This of course -given that journalists significantly contribute to forming public opinion- cannot but have a major impact on the overall perception in society at large of what our profession is today.

Could it not be that, like the cobbler’s children, we have always given for granted that our traditionally intense relationships with journalists was a sufficient reason for them to form a good idea of what we do, while -quite to the contrary- we have instead always used journalists principally as objective instruments to get our client and employer contents and messages across, rather than update them, as we most likely would with other people we truly relate with, on the dynamics and evolution of our profession?

In a way this relates to some points made by Larry Foster’s in his recent Alexander Hamilton’s medal acceptance speech.

Do we really relate with journalists?

And now, let me elaborate on the gap and give some qualifications of the research effort.

Chiara, with my assistance, did secondary research analyzing some twenty similar researches conducted in as many countries over recent years;
then interviewed personally one-with-one twelve senior professionals (6) and journalists (6); and
subsequently developed a highly articulated questionnaire which was put on line by the Italian Federation of Journalists (FNSI) and by Ferpi (the Italian professional association).

Some push mailings did the rest and we collected 562 completed questionnaires (315 journalists and 245 professionals).

One of the ten dimensions analysed (this, mind you, is a huge research..) was the role of the public relator in the minds of the two professions and each participant could select one of the ten offered descriptions.

Won’t bore you with the details but this is the result:

For journalists, the three most voted descriptions were (in order of importance):
– media relations
– organization of events
– product information

For public relators, the three most voted descriptions were (in order of importance):
– develop relationships between an organization and its influential publics
– assist an organization in improving the quality of its decisions by listening and interpreting the expectations of its influential publics
– media relations

I guess this tells it all.

I would very much like to encourage your comments, with a solemn promise to give more info on this highly interesting research in a short while.

16 COMMENTS

  1. Toni,
    Not sure I see a huge disconnect here. I am not surprised the relative ranking is different. Journalists have alsway thought that they were or should eb the top preoccupation of Public realators.
    I would be more concerned if these elements were totally absent from the list of one or the other.
    Is there more we can read about this study?

  2. As journalists primarily experience PR in the form of media relations, it isn’t really surprising that this is the extent of their view of our profession.

    Of course, we can help educate them of the wider remit and the way in which we work within our organisations and with other publics.

    Journalists are not alone in this narrow view. A PR student told me recently that their friends studying journalism had been advised they were much better placed to work in PR since they understood what journalists want.

    This is compounded by studies (eg by MORI) which “evaluate” PR departments on the basis of their popularity with journalists.

  3. I myself was certainly not surprised by these results of part of our research.

    If anything, I was to the contrary pleasantly surprised of the perception of public relations by our own colleagues.

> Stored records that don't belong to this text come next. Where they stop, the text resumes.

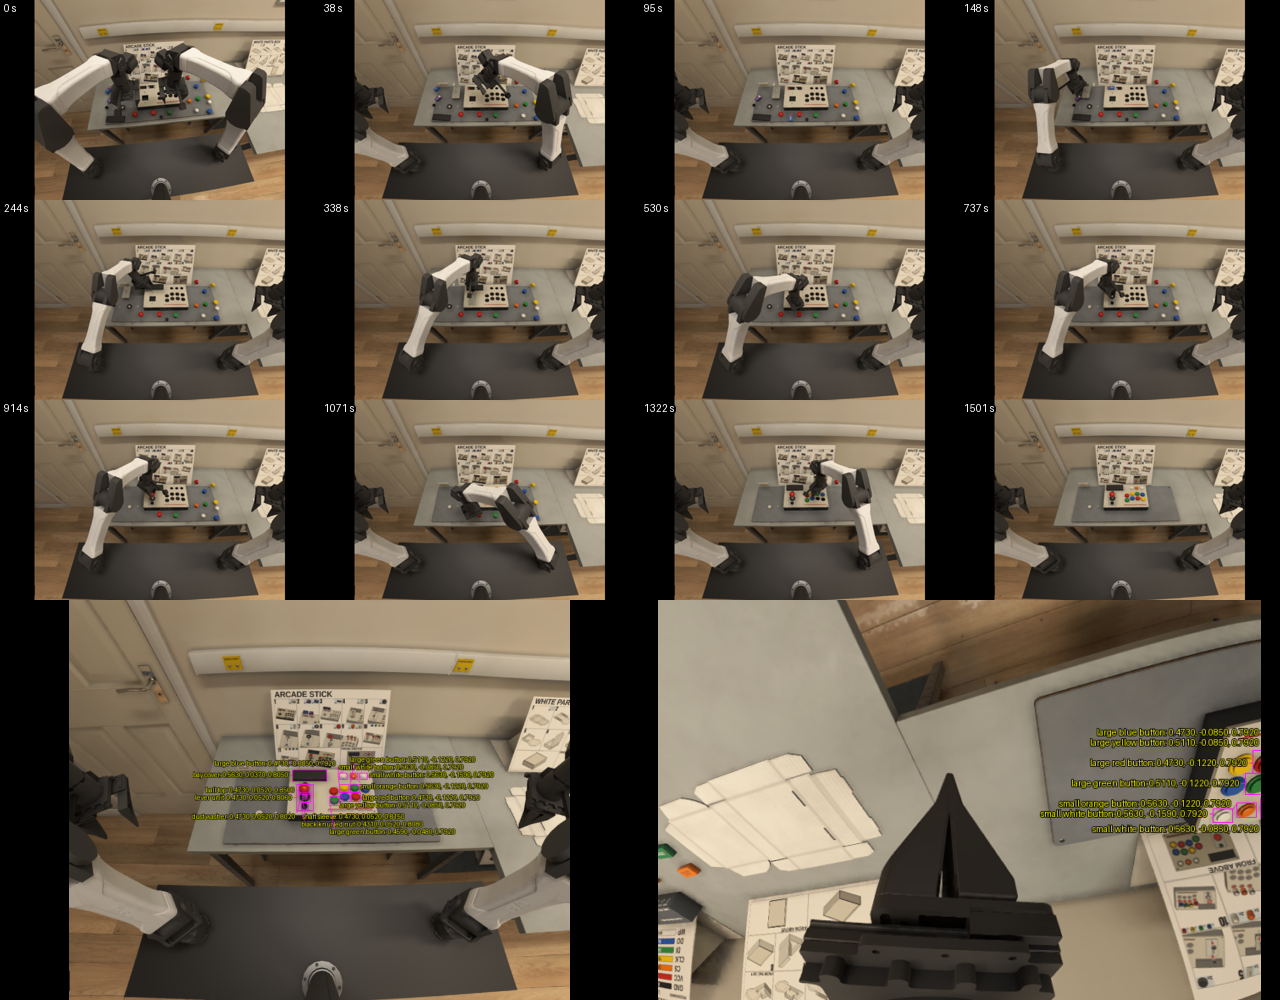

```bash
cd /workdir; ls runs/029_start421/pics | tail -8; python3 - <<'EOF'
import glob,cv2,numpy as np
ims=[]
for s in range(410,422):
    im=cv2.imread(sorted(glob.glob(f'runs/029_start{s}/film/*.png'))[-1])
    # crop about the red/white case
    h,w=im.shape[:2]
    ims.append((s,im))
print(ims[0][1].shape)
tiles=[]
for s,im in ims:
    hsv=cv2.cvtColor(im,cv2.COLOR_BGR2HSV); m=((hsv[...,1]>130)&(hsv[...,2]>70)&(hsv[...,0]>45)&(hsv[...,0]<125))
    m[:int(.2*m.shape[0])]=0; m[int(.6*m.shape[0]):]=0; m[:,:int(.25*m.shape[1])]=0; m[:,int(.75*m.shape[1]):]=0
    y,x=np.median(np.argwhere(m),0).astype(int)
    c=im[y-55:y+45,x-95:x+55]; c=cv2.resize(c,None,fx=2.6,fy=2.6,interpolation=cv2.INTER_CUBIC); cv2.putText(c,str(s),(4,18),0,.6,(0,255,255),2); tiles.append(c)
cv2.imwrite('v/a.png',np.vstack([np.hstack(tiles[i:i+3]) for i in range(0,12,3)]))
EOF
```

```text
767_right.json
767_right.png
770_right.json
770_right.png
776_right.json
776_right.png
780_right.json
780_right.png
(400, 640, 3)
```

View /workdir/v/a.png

    However, I do not recall recent public thinking on the profession which linked our public perception so explicitly to what journalists thought of us.

    I presume that at least the first part of the equation (what journalists believe our role to be) is highly similar in most countries.

    Being confronted with this situation, we have at least three options:

    a- accept this as a fact and live with it (stuff it…as they say);

    b- attempt consciously and in a planned way to adopt our own public relations competencies to modify that perception so that it is more similar to what we believe our role to be (this is a mandatory, specific and not generic role, for professional associations…otherwise…what are they there for? I owuld like to see and election of new association leadership which advocates this platform with an ad hoc program…any info on this from anyone out there?);

    c- attempt to bypass our journalist counterparts and communicate directly with our other stakeholders so that they have a more correct perception of what we do, hoping that journalists (as interpreters also of public opinion) will change their own perception in time (and this is also a challenge for professional associations).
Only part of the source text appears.